No one spoke for a moment, and then all at once, the five shapes started shuffling papers and muttering. There appeared to be a serious disagreement among the board members. The gravelly voice leader whispered loudly to the other members, “Our quota has been raised again. We can’t let any of this cannon fodder get away.”

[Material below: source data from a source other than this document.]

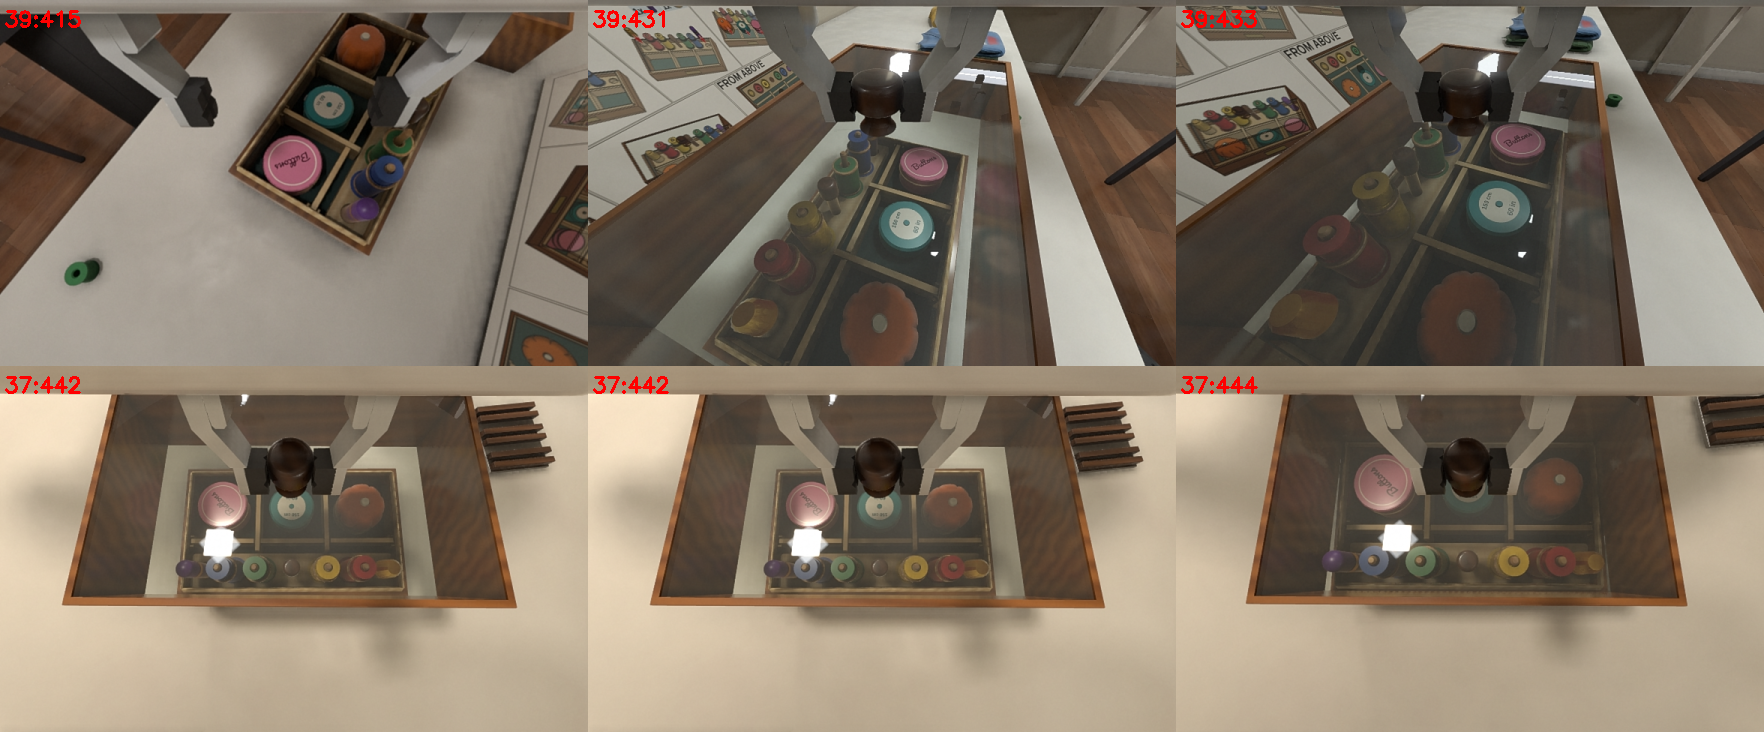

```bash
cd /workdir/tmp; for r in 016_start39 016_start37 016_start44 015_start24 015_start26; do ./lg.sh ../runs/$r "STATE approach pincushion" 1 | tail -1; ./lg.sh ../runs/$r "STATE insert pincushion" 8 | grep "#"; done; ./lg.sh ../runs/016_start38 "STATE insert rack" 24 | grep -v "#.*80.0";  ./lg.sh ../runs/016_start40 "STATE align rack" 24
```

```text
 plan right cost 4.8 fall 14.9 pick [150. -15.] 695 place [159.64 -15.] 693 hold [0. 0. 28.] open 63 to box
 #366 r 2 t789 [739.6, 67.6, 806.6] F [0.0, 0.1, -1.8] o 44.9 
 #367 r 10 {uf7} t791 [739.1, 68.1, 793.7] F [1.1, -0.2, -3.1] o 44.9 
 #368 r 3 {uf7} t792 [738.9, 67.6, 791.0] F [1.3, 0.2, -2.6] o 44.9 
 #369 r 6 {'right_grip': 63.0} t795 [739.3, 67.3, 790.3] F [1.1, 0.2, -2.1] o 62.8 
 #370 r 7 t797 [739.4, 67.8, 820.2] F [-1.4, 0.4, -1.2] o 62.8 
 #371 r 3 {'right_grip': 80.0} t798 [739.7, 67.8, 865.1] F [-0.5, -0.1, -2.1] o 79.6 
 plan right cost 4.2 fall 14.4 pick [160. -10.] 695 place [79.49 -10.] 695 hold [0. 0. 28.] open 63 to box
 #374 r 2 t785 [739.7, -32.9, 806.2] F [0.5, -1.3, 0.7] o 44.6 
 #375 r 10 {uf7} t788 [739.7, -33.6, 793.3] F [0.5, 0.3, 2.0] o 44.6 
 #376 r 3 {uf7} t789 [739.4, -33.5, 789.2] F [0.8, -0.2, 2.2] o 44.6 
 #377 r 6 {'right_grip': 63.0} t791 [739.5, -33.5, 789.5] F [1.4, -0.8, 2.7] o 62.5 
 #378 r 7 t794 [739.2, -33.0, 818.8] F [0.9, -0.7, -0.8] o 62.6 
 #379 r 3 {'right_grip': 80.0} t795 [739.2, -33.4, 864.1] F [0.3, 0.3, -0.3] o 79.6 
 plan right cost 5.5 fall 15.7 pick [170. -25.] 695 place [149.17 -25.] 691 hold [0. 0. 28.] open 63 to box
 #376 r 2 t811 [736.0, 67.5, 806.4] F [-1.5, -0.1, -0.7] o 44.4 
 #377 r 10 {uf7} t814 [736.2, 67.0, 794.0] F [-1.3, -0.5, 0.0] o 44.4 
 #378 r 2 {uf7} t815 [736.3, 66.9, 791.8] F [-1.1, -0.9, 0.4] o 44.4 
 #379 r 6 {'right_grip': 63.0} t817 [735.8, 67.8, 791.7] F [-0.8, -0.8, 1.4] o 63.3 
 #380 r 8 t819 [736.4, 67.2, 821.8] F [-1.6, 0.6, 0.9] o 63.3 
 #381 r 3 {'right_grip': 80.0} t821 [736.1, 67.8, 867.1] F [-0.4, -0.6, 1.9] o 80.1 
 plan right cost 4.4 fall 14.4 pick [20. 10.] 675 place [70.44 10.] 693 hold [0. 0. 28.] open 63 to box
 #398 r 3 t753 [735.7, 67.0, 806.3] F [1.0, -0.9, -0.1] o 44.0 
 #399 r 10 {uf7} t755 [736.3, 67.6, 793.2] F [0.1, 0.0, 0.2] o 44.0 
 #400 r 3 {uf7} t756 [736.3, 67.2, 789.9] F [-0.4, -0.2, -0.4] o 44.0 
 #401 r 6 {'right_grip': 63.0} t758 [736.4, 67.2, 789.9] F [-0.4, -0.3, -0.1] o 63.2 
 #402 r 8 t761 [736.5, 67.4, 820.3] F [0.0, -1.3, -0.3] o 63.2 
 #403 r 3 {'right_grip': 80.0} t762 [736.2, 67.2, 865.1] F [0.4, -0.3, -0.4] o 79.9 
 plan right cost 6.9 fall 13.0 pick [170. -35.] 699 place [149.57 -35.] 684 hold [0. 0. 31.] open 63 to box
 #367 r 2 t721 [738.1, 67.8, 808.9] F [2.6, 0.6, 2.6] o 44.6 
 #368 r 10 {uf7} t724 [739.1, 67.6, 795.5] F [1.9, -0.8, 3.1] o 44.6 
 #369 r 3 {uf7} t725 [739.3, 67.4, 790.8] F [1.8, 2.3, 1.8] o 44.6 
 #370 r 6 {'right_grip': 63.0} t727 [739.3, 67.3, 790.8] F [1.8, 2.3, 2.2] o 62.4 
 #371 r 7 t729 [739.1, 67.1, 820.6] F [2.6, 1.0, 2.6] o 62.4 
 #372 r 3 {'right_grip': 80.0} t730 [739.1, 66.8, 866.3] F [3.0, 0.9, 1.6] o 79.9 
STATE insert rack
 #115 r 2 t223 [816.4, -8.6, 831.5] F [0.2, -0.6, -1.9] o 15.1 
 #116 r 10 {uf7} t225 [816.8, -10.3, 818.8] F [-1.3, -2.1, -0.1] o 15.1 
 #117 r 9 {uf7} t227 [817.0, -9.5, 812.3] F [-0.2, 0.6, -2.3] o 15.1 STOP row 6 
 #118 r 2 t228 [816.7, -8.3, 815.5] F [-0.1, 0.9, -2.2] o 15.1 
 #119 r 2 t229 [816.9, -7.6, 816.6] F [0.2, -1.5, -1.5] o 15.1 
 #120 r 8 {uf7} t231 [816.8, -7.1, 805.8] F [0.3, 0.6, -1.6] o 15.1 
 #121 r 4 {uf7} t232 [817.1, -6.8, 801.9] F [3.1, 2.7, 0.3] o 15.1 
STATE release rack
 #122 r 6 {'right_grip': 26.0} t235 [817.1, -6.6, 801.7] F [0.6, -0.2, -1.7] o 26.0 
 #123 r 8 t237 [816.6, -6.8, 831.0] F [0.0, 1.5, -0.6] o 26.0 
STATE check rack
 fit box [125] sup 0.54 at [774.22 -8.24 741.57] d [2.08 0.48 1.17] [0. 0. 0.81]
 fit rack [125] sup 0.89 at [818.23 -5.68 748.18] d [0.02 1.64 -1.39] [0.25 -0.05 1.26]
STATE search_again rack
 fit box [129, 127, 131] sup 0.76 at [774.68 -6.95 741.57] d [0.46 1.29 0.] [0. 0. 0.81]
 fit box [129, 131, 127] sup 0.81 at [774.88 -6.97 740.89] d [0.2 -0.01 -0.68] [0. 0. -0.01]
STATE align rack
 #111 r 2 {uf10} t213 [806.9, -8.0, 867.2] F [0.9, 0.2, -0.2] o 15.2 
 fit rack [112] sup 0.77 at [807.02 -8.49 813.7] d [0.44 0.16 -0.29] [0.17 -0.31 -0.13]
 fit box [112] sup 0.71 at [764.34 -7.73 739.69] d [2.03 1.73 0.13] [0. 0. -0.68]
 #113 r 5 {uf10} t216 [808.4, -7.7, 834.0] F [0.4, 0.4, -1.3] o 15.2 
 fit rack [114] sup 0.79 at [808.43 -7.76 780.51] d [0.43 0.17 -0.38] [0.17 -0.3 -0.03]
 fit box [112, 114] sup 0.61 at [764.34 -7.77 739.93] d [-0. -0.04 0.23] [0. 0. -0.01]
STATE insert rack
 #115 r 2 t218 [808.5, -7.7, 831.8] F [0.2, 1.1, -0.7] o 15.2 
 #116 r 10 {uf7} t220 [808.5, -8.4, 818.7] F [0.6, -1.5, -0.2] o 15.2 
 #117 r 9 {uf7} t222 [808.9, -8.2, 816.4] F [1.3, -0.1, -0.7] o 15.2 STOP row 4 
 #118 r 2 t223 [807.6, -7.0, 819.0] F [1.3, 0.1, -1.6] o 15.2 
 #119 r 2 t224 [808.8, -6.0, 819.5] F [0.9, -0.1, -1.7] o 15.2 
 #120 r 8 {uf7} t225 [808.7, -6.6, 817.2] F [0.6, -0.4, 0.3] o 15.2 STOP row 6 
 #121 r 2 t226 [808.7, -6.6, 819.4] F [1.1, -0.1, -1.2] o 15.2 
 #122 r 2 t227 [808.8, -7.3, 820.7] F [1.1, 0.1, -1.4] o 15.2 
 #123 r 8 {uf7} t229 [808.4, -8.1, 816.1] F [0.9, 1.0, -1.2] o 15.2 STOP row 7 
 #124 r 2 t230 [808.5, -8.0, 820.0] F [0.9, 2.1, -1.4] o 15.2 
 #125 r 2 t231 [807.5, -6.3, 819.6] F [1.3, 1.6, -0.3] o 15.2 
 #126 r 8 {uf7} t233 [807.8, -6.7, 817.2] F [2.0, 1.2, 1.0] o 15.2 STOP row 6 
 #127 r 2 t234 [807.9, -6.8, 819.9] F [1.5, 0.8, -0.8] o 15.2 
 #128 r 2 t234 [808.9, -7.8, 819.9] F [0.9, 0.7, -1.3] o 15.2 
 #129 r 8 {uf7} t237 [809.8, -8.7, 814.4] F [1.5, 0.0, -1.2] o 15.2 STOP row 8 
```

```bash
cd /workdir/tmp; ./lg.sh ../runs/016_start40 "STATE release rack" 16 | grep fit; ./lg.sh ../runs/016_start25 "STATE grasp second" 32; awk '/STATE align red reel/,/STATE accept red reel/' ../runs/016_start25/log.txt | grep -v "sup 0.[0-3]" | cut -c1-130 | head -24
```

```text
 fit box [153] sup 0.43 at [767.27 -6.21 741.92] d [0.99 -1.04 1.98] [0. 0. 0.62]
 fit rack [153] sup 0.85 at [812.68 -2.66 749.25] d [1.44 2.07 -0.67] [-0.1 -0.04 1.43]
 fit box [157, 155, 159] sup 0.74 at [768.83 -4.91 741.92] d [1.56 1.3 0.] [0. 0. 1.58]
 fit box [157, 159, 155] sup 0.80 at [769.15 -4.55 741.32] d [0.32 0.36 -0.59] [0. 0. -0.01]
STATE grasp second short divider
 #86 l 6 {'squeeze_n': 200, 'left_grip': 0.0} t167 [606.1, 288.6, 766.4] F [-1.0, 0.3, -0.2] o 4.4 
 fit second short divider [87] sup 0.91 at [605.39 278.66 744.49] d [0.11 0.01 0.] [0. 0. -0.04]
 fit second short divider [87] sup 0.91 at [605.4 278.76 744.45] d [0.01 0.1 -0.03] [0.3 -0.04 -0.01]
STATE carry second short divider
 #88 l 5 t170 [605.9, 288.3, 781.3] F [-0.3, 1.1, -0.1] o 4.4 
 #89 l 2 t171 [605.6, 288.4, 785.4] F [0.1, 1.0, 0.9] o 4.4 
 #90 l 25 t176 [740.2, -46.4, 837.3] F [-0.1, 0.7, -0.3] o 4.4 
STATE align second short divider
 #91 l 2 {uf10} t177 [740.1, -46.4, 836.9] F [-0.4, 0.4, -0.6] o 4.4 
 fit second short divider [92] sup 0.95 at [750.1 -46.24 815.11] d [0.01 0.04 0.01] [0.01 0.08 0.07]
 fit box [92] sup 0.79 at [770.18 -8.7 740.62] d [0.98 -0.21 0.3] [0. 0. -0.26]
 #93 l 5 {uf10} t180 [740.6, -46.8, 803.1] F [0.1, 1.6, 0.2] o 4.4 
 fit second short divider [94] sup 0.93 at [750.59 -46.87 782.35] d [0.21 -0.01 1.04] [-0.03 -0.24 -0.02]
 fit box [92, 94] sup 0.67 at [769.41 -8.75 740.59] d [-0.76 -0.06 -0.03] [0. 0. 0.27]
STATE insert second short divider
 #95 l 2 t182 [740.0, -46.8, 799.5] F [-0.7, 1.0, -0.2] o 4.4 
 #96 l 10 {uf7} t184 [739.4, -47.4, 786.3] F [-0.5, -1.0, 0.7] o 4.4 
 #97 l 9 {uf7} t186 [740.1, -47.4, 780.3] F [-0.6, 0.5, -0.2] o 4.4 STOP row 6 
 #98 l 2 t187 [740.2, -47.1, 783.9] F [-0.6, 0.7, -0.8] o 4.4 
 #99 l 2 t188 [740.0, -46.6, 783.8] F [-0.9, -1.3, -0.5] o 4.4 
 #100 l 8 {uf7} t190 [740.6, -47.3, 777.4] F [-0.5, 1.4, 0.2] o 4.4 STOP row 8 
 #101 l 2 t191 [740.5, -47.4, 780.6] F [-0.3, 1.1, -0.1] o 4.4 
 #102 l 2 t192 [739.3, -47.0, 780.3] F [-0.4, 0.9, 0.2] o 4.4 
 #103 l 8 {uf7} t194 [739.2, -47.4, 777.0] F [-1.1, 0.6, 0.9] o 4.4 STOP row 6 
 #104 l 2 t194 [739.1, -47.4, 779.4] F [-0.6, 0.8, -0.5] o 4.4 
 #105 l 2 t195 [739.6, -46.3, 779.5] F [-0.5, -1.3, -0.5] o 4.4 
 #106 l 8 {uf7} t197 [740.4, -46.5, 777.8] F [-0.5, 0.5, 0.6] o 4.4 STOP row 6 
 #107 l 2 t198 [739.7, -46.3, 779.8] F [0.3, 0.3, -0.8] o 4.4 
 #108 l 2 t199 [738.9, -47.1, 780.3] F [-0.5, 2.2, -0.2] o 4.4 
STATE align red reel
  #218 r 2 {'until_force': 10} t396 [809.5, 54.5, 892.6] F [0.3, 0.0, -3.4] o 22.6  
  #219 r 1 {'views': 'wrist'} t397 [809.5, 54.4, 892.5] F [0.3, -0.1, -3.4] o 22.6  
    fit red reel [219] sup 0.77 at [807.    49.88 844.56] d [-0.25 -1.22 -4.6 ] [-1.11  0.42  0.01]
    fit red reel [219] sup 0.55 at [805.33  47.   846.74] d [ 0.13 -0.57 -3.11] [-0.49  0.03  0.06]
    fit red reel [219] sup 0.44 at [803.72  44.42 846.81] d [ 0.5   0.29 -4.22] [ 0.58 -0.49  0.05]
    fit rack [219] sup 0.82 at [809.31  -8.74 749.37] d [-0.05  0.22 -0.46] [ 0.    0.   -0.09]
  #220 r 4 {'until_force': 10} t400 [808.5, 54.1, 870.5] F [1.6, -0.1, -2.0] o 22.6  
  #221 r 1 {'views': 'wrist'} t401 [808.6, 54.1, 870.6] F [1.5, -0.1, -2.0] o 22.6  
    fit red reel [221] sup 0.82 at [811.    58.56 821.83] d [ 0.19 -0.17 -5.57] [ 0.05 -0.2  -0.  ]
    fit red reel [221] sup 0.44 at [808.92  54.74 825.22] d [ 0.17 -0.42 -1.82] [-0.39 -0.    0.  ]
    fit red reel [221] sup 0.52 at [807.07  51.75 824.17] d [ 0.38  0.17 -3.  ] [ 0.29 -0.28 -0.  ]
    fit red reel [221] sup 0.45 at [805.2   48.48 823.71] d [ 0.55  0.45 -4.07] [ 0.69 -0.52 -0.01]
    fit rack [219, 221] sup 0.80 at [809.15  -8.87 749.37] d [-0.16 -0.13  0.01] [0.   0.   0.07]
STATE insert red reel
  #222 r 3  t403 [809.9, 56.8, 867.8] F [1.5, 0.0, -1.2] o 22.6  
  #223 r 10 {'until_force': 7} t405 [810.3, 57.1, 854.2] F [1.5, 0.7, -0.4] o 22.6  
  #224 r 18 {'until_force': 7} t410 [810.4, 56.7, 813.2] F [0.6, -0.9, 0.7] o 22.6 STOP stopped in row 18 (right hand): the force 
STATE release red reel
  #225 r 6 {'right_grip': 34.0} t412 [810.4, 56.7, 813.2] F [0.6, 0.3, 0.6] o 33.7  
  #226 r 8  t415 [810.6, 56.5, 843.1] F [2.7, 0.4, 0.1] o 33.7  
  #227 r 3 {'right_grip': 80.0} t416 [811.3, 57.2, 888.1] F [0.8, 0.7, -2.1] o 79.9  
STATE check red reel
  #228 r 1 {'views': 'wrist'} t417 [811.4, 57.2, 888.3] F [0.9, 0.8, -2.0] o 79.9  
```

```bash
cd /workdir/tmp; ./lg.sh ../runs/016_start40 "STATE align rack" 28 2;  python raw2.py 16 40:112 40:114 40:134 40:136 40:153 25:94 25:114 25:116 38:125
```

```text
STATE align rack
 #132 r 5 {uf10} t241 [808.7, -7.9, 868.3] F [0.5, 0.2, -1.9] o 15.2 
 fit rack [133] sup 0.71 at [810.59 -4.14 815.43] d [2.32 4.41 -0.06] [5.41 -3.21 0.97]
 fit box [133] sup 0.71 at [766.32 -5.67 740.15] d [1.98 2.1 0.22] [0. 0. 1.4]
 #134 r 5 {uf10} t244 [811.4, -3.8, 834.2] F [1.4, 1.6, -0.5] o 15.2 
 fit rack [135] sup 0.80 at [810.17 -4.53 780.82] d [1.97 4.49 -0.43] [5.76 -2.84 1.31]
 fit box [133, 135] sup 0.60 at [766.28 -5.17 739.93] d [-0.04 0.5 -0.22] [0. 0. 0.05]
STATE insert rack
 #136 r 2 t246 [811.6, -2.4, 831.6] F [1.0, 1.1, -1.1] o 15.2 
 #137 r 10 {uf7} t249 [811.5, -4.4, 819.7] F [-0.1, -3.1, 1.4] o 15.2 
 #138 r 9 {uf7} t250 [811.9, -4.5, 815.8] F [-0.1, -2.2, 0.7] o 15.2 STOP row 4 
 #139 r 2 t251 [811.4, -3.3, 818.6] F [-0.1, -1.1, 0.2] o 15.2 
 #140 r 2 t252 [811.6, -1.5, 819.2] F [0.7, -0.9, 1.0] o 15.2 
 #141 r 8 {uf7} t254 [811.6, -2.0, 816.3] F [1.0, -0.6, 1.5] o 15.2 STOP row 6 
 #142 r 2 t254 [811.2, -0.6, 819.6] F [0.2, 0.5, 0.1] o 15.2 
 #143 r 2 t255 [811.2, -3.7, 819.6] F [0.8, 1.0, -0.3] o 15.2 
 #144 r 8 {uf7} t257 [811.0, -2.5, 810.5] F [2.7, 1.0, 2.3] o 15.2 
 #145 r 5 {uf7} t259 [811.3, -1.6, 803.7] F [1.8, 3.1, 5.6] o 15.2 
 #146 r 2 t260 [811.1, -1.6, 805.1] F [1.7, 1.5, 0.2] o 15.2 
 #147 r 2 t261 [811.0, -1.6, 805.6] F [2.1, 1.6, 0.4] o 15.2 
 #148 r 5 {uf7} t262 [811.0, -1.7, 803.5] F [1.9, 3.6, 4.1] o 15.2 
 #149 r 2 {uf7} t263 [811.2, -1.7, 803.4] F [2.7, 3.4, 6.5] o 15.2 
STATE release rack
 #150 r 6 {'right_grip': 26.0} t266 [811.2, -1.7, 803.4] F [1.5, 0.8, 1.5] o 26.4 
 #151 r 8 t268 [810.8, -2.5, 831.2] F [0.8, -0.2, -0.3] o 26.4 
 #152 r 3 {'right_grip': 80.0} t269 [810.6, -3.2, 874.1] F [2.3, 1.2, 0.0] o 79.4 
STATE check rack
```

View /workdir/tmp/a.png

“But, Willie, he has a valid educational deferment.” I heard a loud slap and watched the last speaker, along with his chair, fall over backward. The man moaned and started to sit up, but his head hit the floor with a thud when struck a second blow.

His attacker, the gravelly-voiced one they had just called Willie, addressed me, his voice dripping with venom. “Tough luck, Nancy boy, your 1A status stays. Report to the Springfield Induction Center at nine in the morning on September 25th, you’re going to be a soldier. NEXT!”

I ignored the yellow line, rushed the table and grabbed him by the throat. “You can’t draft me…you old fart.”

Willie screamed, “Get this crazy son-of-a-bitch off me!”

Two burly guards grabbed my arms and started dragging me out of the room backward while I continued to rave. “You cheated me, you bastard, and I won’t let you get away with it!”

Willie blew me a raspberry and gave me the finger. The board member next to him put his hands over his ears; another covered his eyes; the third put his hand to his mouth.

Back in the hallway, after being tossed from the chambers, I took a deep breath and tried to pull myself together. The waiting draftees stared at me, and I could see the hope quickly fade from their eyes (except for the blind guy). But, I resolved not to panic. Somehow, I would fight this injustice.